At Just Security, I have a longer and (thanks to the editors) more polished version of my previous thoughts on the Supreme Court's pending Alien Tort Statute cases: Rethinking the Alien Tort Statute. From the introduction:
This Term’s consolidated cases Nestlé USA v. Doe and Cargill v. Doe show how the Supreme Court has gone wrong in applying the Alien Tort Statute (ATS) and offer a chance for correction. The question – ostensibly – in these cases is whether there is federal jurisdiction over plaintiffs’ claims against the defendant companies for complicity in forced labor in the West African nation of Côte d’Ivoire (Ivory Coast). The answer to that question is obvious: of course there is. Plaintiffs are not U.S. citizens, the defendants are U.S.-incorporated corporations, and the amount in controversy exceeds $75,000. That is sufficient to establish federal jurisdiction under Article III, Section 2 of the Constitution and the alien diversity provision of 28 U.S.C. § 1332(a)(2). (There are some statutory exceptions but none appears to apply here).
The ATS is thus entirely unnecessary to the jurisdictional question. The complex issues discussed in the briefs – whether the claims are extraterritorial, whether corporations are a subject of international law, whether and in what circumstances international law recognizes aiding and abetting liability, whether the claims promote or interfere with U.S. foreign policy – need not be answered to establish jurisdiction.
The plaintiffs want this to be an ATS case (despite the complexities that raises) not to establish federal jurisdiction, which exists in any event under § 1332, but to establish a favorable federal cause of action. In a normal diversity jurisdiction case, once federal jurisdiction is established, the next question would be what source of law gives the plaintiffs a legal claim. On this question, the diversity jurisdiction statute is irrelevant. It only conveys jurisdiction, and the plaintiffs’ cause of action must be found elsewhere (most likely, in the law of Côte d’Ivoire, the place where the harm occurred).
The ATS should work in the same way. In its 2004 decision in Sosa v. Alvarez-Machain, the Court rightly said that the ATS is only a jurisdictional statute – specifically noting its “strictly jurisdictional nature” – that did not create a statutory cause of action. (Indeed, the Court quoted Professor William Casto’s observation that the contrary idea was “simply frivolous”). That is apparent from the ATS’s plain text (which speaks only of jurisdiction). It’s also apparent from the ATS’s statutory context. The statutory predecessors of the modern ATS and the modern alien diversity statute were both part of the same enactment, the Judiciary Act of 1789 (Section 9 and 11, respectively). By their text, both speak only to jurisdiction; there is no reason to think they were intended or understood to operate differently. And no one has ever thought that the alien diversity statute creates a federal cause of action.

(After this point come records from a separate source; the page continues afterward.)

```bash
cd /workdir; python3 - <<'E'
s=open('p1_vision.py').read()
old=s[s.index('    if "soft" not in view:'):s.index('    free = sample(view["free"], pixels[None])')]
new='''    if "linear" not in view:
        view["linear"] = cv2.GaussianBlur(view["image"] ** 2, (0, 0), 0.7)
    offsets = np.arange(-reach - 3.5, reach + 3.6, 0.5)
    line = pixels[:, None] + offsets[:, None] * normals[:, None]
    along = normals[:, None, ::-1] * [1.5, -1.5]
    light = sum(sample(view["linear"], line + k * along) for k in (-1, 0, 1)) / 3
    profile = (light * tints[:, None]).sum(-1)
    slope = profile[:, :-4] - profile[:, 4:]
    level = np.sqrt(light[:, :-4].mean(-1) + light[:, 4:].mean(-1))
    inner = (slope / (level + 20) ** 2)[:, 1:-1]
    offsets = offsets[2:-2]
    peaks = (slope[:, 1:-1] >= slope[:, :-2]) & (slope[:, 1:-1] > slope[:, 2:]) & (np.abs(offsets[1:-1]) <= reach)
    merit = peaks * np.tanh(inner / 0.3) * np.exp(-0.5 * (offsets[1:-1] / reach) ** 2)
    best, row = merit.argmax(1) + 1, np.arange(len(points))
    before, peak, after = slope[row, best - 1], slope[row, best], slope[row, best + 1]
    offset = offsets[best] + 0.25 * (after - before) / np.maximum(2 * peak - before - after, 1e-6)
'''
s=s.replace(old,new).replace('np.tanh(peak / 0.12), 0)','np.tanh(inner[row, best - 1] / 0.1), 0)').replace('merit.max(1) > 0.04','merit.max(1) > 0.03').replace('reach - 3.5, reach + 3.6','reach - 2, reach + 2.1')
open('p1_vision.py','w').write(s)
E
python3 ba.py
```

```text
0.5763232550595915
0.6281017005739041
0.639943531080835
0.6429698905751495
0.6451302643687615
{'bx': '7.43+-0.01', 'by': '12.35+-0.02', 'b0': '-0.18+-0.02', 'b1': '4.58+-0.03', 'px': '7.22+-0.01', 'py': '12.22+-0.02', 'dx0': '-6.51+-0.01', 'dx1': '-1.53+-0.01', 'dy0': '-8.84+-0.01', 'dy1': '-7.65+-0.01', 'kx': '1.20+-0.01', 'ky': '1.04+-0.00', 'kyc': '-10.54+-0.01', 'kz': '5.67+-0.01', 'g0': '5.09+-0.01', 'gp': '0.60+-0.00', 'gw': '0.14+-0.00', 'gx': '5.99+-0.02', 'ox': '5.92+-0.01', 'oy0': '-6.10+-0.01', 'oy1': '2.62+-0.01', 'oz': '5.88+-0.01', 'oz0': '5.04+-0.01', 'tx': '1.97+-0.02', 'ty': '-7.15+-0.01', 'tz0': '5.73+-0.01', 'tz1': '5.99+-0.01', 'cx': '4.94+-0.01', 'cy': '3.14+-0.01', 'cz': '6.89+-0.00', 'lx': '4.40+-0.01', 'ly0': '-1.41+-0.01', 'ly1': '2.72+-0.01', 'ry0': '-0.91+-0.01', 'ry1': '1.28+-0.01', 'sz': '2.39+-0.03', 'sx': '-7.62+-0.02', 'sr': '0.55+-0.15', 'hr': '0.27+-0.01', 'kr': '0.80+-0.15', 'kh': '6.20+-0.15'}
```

And two key points from later on:
Two questions remain about the ATS, but they are easily answered. First, if it is duplicative of the alien diversity statute, why was it enacted? The answer is that it is not duplicative: unlike the alien diversity statute, it does not have an amount-in-controversy requirement. Thus it served a narrow purpose in the design of the 1789 Judiciary Act: it allowed claims in federal court for torts in violation of international law where the claimed damages were less that the statutory minimum for diversity jurisdiction. (I develop this analysis in more detail here). Its narrow purpose may seem odd today, after it has become the subject of so many modern high-profile cases. But that narrow purpose accounts for its relative obscurity in its first two centuries.
Second, what about ATS cases in which alien diversity jurisdiction is lacking because the plaintiffs and defendants are all aliens? (Unlike modern alien diversity jurisdiction, the ATS on its face does not require a U.S. citizen party). Justice Neil Gorsuch answered this question in his concurrence in Jesner: in the 1789 Judiciary Act, alien diversity jurisdiction also did not require a U.S. citizen party, but in Mossman v. Higginson in 1800, the Court held that because Article III of the Constitution required a U.S.-citizen party, it would read the diversity provision to do so as well (Congress later amended the statute to conform to Mossman). The ATS – also part of the 1789 Judiciary Act – should be treated in the same way.
In conclusion:
In sum, Nestlé/Cargill is about the alleged complicity of U.S. corporations in harms that occurred in Côte d’Ivoire. The claims thus typically should be governed by Côte d’Ivoire law. One way to get to that result is to say that the ATS does not apply to extraterritorial harms even if some incidental conduct occurred in the United States (and that seems to be the Court’s likely path after Kiobel). Plaintiffs could then claim federal jurisdiction under the alien diversity statute instead, with a cause of action under Côte d’Ivoire law. But the better path would be to say that while the ATS may provide jurisdiction even as to extraterritorial claims, it does not provide causes of action and so (in this case) it does not add anything. This is an alien diversity jurisdiction case; the ATS need not have become involved.